Despite it all, he couldn't lie and say he didn't appreciate the bit of silence, even if it was becoming just a bit sad even for his own standards how used to being alone he had gotten in recent.
It had all just been a lot, to say the least.
He had hoped the frigid weather and exhaustion could've put more distance between himself and the still-there nausea from the ferry. He had much bigger worries to be concerned with at the moment.
But even still.
He could see it again, the image a physical ache in his temple. He and Javier had been rounding up what they could when the Pinkertons descended on them from seemingly nowhere, already more on edge than a man getting shot at could be when the others weren't in the planned meeting spot they should've been.
He didn't see it then, but he knew Davey had been gotten bad, had heard it at least from the way Charles had been yelling for him to find Dutch.
Wherever he'd stumbled to as the boat rocked and shook from gunfire wasn't the right place, at least he'd assumed so, when he fell into a passenger cabin, knocking over some nicely dressed man putting himself between John and an equally fancy looking little family.
The sight was a bit nauseating for him, he recalled, but not more than the familiar figure of Dutch as a gun fired.
The screams were jarring, and he'd have almost believed he saw wrong if Javier hadn't been by his side, clutching his shoulder as he pulled the both of them back a step almost on instinct.
A young girl, at least he guessed, judging by her clothing, had slid down in a heap onto the ground, leaving behind a path of gore and brain and muscle against the wall. Dutch stood over her, breathing harshly, Micah somewhere behind him.
The man's mouth was moving, but John couldn't figure out what he had said.
They had always been violent men, hell he'd killed more in worse ways. But something about the sight had rattled him so, something so incongruent about the uncontrolled anger he saw flashing in Dutch's face and what he remembered the man to be.
Maybe he had just been gone a bit too long.
In any case, being out just to collect his thoughts was clearly working out poorly for him, though he could probably blame the sleepless night spent in a snowstorm to thank for that.
He shifted in the saddle, moving to turn the mare back around the aimless path he'd been trekking to start catching up to the others, when the first howl pierced through the air.
He felt the mare backing up nervously, sensing the nearing danger as well as she whined and tugged against the reins.
The second howl came, even closer, a chorus of them answering from the left. Not a lone wolf then, much to his luck. A pack. Hungry, desperate, in the lean winter.
John's hand went to his Schofield, the cold metal of the gun biting through his glove.
"Easy girl," He murmured, more to himself than the horse. Honey's eyes were flat against her skull, eyes wide with white showing at the edges. She danced sideways, hooves slipping against the icy crust of the slope.

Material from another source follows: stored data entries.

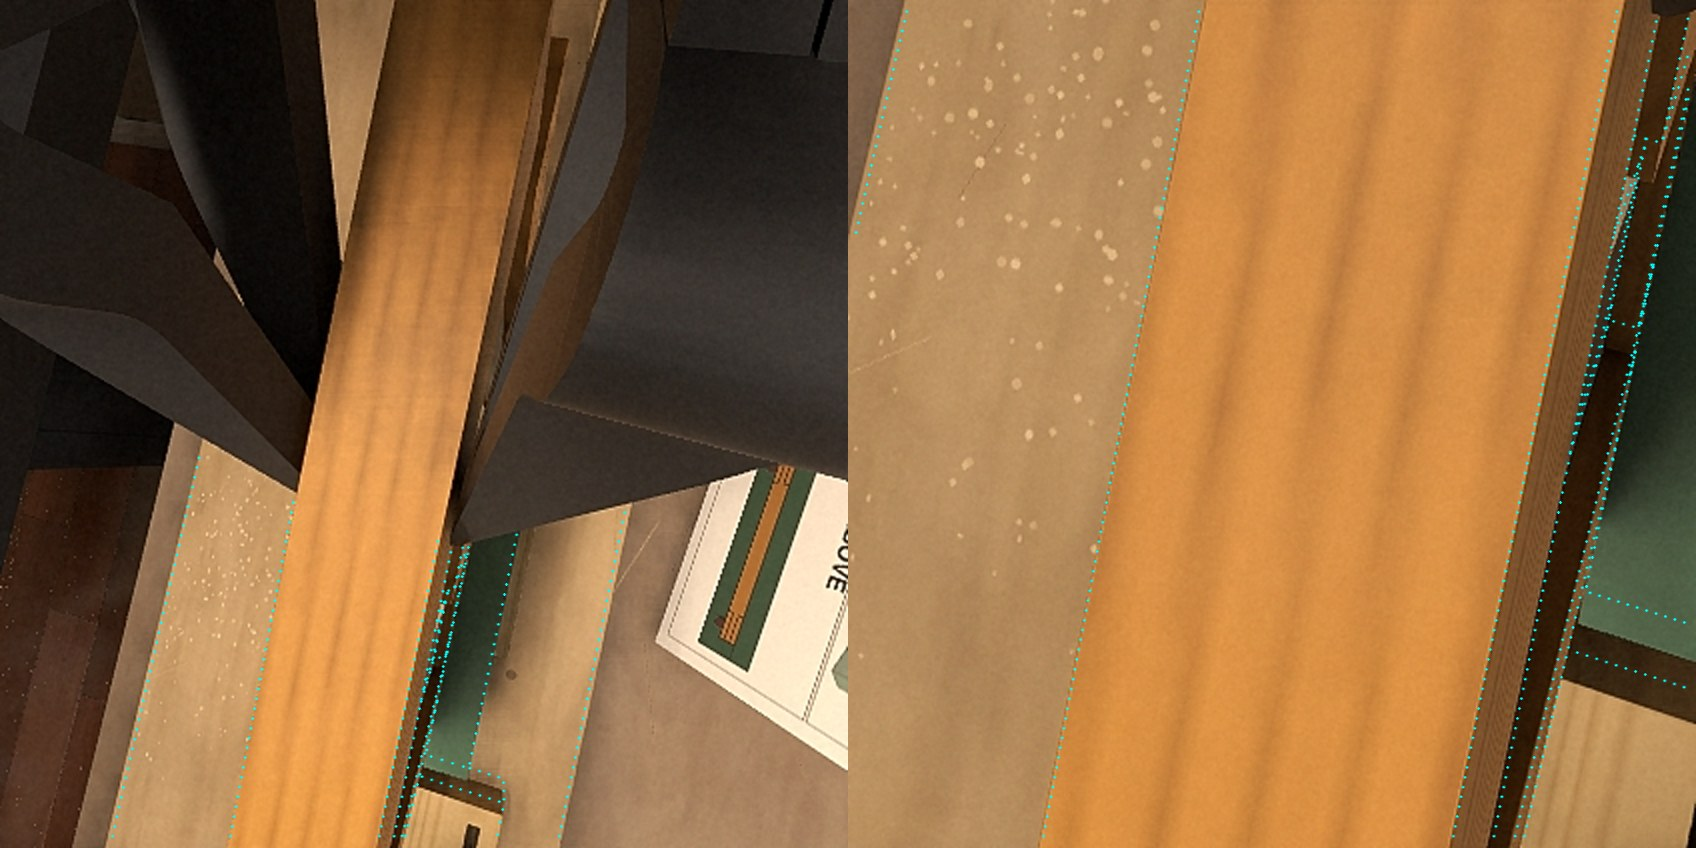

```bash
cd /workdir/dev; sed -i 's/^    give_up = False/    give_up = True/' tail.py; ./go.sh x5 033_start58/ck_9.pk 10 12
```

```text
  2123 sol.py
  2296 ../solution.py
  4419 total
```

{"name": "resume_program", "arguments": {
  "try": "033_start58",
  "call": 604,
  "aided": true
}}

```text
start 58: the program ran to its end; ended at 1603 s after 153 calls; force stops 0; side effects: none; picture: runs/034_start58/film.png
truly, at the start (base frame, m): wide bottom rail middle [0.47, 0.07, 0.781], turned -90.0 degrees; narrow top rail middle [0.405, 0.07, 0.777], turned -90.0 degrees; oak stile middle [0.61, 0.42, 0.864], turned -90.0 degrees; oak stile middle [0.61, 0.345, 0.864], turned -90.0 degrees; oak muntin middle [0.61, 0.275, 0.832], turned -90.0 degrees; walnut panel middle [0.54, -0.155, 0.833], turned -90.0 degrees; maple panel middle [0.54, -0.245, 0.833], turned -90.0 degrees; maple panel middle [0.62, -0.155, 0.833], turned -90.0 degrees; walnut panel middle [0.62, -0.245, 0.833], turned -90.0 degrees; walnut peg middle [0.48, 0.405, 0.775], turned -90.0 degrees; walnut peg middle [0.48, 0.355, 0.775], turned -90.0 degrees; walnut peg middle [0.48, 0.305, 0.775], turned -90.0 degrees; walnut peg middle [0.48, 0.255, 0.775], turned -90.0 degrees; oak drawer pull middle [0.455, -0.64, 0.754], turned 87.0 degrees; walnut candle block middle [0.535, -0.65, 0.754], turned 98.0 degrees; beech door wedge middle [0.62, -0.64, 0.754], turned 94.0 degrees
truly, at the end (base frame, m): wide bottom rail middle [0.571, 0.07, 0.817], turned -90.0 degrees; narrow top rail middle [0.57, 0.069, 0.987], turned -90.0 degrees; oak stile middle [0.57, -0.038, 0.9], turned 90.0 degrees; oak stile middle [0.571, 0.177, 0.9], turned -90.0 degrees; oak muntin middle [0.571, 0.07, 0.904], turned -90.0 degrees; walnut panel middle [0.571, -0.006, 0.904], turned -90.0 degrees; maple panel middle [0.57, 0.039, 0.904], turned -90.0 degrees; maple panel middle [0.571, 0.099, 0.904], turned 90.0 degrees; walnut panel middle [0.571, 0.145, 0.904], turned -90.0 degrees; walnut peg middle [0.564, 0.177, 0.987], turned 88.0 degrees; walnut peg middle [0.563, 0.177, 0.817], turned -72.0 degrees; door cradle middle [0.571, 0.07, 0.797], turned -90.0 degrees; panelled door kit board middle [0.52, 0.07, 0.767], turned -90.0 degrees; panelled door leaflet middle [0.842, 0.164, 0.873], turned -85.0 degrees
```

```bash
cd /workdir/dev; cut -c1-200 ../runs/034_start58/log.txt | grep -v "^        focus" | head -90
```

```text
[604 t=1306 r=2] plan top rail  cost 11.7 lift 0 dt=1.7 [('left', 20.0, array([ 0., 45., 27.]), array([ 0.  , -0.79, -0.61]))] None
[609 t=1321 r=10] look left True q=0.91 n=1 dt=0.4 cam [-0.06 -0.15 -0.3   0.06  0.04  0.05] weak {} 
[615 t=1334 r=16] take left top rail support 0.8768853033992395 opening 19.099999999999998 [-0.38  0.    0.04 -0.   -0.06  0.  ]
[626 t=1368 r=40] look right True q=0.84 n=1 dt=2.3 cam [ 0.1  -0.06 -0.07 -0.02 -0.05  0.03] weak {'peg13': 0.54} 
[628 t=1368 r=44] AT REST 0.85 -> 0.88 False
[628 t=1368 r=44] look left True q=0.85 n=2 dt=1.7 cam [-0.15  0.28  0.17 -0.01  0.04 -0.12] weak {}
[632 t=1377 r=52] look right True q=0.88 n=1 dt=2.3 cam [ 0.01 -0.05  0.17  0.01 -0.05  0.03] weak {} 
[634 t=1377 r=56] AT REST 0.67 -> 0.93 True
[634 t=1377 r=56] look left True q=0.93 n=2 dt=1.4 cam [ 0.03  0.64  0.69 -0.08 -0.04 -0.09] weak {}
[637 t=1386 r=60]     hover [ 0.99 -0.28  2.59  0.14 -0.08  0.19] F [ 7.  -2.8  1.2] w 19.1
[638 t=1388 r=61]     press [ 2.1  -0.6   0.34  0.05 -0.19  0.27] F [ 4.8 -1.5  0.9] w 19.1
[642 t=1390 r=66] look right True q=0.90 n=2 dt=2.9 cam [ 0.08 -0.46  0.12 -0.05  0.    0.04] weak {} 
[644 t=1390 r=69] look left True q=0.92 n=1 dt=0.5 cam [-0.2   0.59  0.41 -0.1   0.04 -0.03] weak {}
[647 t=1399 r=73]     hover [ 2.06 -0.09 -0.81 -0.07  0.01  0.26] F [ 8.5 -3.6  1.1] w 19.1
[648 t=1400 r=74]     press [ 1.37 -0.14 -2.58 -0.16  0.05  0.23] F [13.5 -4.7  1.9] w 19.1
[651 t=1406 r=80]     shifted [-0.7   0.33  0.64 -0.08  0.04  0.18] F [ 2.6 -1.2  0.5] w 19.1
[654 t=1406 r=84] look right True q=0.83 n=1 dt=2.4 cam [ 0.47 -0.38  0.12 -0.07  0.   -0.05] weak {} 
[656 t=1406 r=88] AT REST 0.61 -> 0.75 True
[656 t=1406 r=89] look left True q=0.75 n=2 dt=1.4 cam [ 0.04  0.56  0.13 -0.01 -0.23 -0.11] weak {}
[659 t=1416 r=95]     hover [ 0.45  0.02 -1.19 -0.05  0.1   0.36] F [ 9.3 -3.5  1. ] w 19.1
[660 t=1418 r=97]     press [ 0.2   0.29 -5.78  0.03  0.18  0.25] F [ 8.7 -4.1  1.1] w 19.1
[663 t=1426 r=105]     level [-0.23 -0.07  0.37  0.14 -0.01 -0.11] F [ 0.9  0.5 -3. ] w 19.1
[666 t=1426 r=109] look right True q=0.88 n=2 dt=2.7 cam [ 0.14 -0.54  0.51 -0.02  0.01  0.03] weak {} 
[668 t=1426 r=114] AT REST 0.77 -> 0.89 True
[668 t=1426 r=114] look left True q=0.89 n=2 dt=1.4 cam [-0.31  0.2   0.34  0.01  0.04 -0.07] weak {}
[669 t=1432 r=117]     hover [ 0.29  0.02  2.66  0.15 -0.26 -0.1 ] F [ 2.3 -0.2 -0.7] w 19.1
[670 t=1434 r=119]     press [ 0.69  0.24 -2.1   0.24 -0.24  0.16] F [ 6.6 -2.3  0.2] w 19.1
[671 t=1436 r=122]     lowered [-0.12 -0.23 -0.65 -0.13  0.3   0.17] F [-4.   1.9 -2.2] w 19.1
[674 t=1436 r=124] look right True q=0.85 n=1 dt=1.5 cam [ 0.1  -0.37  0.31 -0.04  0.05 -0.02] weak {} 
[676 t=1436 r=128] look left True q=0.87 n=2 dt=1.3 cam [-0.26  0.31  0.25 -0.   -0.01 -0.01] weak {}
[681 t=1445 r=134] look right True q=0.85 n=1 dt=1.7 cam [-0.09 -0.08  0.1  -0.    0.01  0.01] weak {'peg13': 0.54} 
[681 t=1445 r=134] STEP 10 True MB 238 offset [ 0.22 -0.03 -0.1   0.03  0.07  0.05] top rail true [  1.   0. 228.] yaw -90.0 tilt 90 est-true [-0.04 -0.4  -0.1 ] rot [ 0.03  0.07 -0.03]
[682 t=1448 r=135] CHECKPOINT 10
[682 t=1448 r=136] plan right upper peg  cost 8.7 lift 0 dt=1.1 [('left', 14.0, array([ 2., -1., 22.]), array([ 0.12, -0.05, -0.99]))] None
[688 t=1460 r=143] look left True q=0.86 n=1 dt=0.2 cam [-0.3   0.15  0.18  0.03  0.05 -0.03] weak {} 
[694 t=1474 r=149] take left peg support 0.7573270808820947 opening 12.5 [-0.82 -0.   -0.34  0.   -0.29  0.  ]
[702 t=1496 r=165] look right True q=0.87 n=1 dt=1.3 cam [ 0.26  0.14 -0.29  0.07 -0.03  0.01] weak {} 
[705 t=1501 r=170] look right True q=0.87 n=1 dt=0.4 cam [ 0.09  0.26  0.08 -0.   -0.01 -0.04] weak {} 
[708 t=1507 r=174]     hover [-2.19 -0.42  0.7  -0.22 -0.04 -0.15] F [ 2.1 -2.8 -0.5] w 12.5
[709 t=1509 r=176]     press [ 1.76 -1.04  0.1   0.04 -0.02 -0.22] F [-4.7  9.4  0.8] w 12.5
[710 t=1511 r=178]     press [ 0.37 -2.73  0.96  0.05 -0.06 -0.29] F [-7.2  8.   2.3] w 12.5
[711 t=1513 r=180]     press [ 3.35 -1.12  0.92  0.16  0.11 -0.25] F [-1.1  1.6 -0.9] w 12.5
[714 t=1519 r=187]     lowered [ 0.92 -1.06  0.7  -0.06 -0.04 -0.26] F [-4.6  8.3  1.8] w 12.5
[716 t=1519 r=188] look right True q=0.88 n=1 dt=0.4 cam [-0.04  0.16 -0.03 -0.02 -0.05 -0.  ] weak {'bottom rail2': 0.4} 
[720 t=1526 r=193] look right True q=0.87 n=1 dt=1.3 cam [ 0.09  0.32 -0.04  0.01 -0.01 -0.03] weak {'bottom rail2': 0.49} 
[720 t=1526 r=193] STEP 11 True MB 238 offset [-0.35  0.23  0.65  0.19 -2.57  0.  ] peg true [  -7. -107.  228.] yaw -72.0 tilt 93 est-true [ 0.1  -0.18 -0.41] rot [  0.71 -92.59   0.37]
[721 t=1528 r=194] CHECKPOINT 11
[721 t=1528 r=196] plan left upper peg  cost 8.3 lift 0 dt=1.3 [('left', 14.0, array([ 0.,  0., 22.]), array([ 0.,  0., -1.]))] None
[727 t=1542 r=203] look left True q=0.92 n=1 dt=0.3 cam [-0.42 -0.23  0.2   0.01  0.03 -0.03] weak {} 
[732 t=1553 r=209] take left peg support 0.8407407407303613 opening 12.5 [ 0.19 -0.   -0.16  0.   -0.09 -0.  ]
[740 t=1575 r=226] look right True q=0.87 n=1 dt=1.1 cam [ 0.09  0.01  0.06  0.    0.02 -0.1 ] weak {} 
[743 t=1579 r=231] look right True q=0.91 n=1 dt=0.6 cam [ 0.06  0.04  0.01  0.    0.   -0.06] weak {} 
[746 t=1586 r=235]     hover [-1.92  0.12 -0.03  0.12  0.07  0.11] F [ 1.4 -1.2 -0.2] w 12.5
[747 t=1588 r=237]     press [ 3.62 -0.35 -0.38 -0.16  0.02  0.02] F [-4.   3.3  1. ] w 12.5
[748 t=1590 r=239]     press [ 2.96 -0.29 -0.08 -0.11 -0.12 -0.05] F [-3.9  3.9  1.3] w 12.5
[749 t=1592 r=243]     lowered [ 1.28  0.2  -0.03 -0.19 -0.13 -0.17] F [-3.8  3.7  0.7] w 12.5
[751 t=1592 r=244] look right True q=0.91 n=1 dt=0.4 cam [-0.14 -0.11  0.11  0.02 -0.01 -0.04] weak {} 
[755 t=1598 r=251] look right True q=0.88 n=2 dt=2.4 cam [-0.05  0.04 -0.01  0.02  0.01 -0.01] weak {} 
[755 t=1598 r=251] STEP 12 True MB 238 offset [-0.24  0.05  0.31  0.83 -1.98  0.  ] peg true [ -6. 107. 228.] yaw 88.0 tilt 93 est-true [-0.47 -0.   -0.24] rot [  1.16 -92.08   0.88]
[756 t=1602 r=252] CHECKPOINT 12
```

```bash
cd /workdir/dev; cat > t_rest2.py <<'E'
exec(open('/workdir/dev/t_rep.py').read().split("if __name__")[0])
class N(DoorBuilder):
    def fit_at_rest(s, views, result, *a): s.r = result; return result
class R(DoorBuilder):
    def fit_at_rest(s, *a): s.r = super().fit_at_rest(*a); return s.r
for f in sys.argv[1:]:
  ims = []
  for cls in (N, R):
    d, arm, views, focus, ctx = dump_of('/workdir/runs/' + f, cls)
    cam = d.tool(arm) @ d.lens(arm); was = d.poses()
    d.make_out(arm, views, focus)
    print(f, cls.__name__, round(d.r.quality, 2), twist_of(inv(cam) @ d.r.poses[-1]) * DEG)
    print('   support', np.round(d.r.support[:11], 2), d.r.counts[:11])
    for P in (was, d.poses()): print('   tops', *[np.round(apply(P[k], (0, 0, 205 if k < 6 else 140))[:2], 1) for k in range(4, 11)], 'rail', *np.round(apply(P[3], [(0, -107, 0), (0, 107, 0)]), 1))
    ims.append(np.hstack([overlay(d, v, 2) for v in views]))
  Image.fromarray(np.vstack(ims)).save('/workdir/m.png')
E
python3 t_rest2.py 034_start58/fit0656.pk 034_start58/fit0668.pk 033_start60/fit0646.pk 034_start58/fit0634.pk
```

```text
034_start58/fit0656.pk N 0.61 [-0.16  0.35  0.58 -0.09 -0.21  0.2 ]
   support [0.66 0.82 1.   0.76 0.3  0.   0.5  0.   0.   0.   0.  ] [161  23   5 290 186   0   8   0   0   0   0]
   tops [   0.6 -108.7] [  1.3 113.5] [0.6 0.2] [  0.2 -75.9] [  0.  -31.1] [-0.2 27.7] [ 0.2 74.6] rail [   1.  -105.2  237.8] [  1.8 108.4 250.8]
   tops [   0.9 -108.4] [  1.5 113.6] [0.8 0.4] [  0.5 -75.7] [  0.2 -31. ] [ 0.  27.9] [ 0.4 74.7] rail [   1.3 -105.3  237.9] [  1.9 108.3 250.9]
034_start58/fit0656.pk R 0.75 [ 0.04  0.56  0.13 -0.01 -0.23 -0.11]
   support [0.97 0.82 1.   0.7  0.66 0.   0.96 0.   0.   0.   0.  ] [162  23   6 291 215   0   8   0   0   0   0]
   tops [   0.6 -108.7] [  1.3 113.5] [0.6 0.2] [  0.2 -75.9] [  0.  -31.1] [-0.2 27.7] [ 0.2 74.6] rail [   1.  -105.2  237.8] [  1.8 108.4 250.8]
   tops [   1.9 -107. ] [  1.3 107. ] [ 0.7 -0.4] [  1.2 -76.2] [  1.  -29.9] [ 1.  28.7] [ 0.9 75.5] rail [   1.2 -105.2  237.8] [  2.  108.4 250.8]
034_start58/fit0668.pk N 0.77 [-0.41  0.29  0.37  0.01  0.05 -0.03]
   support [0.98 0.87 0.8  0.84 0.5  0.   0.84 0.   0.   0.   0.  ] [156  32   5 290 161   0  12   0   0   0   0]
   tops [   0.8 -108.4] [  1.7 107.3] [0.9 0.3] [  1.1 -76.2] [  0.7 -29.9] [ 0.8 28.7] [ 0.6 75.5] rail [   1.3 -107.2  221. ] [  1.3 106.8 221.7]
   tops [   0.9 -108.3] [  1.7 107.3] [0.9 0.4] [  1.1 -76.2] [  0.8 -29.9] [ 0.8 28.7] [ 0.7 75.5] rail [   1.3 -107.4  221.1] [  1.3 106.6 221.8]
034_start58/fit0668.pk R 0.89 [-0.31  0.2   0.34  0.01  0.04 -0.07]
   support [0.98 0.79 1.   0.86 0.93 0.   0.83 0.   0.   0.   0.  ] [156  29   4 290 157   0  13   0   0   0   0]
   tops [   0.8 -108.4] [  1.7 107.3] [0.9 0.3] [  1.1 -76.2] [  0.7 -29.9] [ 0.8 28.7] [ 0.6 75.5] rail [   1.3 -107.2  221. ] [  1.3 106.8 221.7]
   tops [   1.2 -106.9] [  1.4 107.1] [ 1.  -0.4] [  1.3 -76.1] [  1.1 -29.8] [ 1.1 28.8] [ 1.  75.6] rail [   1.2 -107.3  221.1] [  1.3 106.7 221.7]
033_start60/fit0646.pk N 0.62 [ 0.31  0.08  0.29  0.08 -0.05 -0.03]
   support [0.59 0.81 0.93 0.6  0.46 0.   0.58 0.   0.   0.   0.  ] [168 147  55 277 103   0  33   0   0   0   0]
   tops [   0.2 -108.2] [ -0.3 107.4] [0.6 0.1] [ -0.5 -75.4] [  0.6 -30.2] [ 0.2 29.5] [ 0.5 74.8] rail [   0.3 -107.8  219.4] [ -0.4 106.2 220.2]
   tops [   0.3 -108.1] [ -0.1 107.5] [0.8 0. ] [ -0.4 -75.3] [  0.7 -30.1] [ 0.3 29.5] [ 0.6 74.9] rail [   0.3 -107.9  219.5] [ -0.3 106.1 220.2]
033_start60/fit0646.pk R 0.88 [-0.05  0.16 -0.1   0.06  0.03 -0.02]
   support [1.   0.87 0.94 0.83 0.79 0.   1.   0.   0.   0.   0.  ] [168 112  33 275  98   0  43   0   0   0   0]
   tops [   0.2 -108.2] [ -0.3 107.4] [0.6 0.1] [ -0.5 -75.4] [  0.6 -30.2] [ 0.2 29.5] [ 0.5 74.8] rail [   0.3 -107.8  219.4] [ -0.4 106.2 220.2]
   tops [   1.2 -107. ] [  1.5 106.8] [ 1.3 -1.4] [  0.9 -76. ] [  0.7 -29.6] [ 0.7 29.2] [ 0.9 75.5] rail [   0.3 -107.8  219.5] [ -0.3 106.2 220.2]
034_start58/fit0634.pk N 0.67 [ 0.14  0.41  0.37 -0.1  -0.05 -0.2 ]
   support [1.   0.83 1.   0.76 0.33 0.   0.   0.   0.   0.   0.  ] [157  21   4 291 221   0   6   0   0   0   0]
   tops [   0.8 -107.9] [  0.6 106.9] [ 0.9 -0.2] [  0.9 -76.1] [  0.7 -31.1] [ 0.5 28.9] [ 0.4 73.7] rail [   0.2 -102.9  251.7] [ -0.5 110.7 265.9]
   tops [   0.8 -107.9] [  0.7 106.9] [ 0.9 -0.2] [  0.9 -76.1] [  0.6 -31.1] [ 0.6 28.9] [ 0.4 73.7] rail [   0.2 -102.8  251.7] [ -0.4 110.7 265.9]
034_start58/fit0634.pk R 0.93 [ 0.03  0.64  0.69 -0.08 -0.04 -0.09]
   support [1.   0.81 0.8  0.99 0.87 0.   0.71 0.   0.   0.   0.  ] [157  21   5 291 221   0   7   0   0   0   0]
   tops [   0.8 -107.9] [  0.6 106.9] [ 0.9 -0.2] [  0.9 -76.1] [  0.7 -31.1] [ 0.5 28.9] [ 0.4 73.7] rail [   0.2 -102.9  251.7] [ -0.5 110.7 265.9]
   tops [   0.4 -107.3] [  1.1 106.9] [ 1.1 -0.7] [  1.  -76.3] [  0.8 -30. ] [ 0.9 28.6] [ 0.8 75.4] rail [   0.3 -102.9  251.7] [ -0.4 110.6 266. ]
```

He scanned their surroundings of the mountain, a wider open expanse funneling straight through a narrow pass, sheer rock walls forcing the wind into a screaming gale. There was little room to move besides up, avoiding moving down towards where he could see shadows darting now, blocked in by the mountain side effectively meaning they were cornered in.
He moved them closer to the rockface. With no way down without directly running into the wolves, he hoped that the pack would slip by through the treeline instead- though the shadows cutting wild against the white flurry was a sore dampener to the wishful thought.
A shadow detached itself from the gloom ahead, low to the ground and moving with an almost liquid, predatory grace. Then another. Another. Gray shapes materializing from the white, eyes glowing like yellow stars. Five. Six. Forming a loose, tightening semicircle.
John's mind went cold and clear, the way it did when death got close enough to see. He raised the revolver, the action stiff with cold.
The hard crack of the gun was swallowed up by the wind. The lead wolf yelped and stumbled, but didn't go down. The others crept closer, emboldened now, lips peeled back.
Honey reared, a scream of equine terror tearing from her throat. The movement was sudden and violent, John's bad leg screaming in protest as he was wrenched sideways. He lost a stirrup, his grip on the reins slipping through numb fingers, and for one terrifying second he was suspended in the air. The world a dizzying mess of white and gray.
Then he was falling.
The impact drove the air from his lungs, landing in a deep drift as the snow swallowed him whole with a soft whump. For a moment, there was only the shocking cold and silence, the sound muffled by the snow packed into his ears, his mouth, his nose.
The panic was raw and electric as he thrashed against the powder, clawing his way upwards, bursting back into the biting air with a ragged gasp. To say he was disoriented would be an understatement, the world tilting upside down.
Where was his gun?
Where was his horse?
He saw her then. Honey, freed of his weight, had bolted. She was a dark shape disappearing into the white curtain, a few of the wolves giving chase for several paces before turning their attention back to the easier, grounded prey.
John scrambled up to his feet, his injured leg buckling instantly, sending him down again onto one knee and hands plunging back into the snow.
The gun. The gun. Where was the goddamn-
His fingers brushed cold metal.
He snatched it up, his hands shaking so badly he could barely aim through the snowfall. The wolves were closing in, fanning out as he was cornered against the sheer rock face.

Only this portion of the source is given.